Unfortunately it is this comparison with GTA that dooms WatchDogs because no matter how hard it tries, this title simply cannot live up to the depth and quality of GTA5 and, for this reason, has left many players feeling as though the title does not live up to expectations. Worse still, there are a lot of bugs and glitches throughout the game that makes the months of delays and subsequent $80 (plus season pass) price tag leaving much to be desired.

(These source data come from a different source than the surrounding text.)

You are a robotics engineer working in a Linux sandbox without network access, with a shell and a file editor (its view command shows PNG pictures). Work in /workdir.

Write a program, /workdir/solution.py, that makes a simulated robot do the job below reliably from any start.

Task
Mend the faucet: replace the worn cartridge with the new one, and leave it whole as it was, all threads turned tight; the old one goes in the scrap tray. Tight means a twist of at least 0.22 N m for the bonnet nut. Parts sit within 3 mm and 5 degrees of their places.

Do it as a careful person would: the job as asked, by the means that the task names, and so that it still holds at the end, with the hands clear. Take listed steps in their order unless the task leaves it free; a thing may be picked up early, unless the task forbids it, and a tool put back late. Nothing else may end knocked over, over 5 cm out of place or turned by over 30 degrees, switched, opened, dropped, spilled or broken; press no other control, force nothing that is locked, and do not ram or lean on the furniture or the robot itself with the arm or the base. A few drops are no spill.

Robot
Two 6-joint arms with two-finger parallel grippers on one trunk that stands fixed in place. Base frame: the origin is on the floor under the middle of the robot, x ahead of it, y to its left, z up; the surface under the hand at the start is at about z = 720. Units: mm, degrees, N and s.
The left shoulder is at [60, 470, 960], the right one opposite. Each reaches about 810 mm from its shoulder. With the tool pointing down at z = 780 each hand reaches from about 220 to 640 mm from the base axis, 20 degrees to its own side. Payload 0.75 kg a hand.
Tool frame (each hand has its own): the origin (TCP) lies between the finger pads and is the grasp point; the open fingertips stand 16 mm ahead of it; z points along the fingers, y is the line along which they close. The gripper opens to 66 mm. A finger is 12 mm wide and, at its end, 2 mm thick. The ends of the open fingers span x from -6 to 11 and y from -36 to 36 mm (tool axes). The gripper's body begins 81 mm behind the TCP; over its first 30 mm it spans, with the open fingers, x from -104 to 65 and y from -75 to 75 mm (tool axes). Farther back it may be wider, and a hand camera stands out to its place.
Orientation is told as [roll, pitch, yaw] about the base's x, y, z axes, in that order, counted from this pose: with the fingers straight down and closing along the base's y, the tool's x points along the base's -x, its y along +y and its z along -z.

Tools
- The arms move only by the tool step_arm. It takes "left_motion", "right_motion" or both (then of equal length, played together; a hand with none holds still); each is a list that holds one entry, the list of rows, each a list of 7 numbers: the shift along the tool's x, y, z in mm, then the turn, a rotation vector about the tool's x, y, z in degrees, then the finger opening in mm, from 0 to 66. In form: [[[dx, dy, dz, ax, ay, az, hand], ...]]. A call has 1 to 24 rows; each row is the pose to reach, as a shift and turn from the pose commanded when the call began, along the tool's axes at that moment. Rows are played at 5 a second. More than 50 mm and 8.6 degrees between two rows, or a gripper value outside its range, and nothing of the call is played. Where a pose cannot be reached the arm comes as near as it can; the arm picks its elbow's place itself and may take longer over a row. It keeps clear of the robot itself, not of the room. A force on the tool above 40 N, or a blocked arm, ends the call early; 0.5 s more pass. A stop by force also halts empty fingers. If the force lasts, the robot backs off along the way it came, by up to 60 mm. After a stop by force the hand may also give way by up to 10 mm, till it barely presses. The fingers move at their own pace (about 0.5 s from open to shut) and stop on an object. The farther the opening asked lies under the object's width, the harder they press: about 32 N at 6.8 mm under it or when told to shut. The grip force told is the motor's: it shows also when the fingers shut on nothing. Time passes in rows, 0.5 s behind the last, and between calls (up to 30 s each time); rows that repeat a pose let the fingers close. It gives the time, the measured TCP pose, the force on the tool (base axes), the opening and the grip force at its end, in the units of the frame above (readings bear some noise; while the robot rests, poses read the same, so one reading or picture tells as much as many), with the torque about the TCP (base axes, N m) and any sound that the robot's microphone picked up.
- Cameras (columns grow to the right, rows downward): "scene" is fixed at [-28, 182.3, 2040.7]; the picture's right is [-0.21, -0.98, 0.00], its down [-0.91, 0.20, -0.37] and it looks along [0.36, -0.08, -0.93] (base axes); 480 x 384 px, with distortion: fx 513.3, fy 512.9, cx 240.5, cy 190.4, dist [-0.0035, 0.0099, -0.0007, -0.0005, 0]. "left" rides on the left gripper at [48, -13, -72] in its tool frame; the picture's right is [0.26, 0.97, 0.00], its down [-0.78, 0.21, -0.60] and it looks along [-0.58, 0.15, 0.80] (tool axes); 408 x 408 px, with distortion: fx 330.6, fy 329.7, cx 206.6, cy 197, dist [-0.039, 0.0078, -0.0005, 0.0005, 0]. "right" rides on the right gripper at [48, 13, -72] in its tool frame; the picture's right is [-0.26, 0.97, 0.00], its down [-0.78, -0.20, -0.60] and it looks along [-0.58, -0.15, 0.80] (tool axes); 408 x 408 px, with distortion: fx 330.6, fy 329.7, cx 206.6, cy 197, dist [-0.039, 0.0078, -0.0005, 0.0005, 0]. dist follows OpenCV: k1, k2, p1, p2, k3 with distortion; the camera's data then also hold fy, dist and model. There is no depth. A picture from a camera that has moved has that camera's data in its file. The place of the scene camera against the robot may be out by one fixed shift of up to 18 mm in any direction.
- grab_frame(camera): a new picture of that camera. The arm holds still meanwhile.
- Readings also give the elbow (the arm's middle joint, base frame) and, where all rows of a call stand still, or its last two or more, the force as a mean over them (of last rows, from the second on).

Video Games and the Surveillance State
Something that particularly caught my eye when playing this game is the obvious connection to the Snowden NSA leaks and the growing concern about state surveillance both in and outside the United States. A core feature of the game is the ability to ‘hack’ non-player characters you encounter on the street, using your cellphone to access people’s bank accounts through their phones as opposed to beating them up a la GTA. While Watch Dogs certainly takes a few playful jabs at the surveillance state, it doesn’t compare to the type of biting social criticism found in the GTA franchise, which most recently taking aim at our fascination with social media and self publicity.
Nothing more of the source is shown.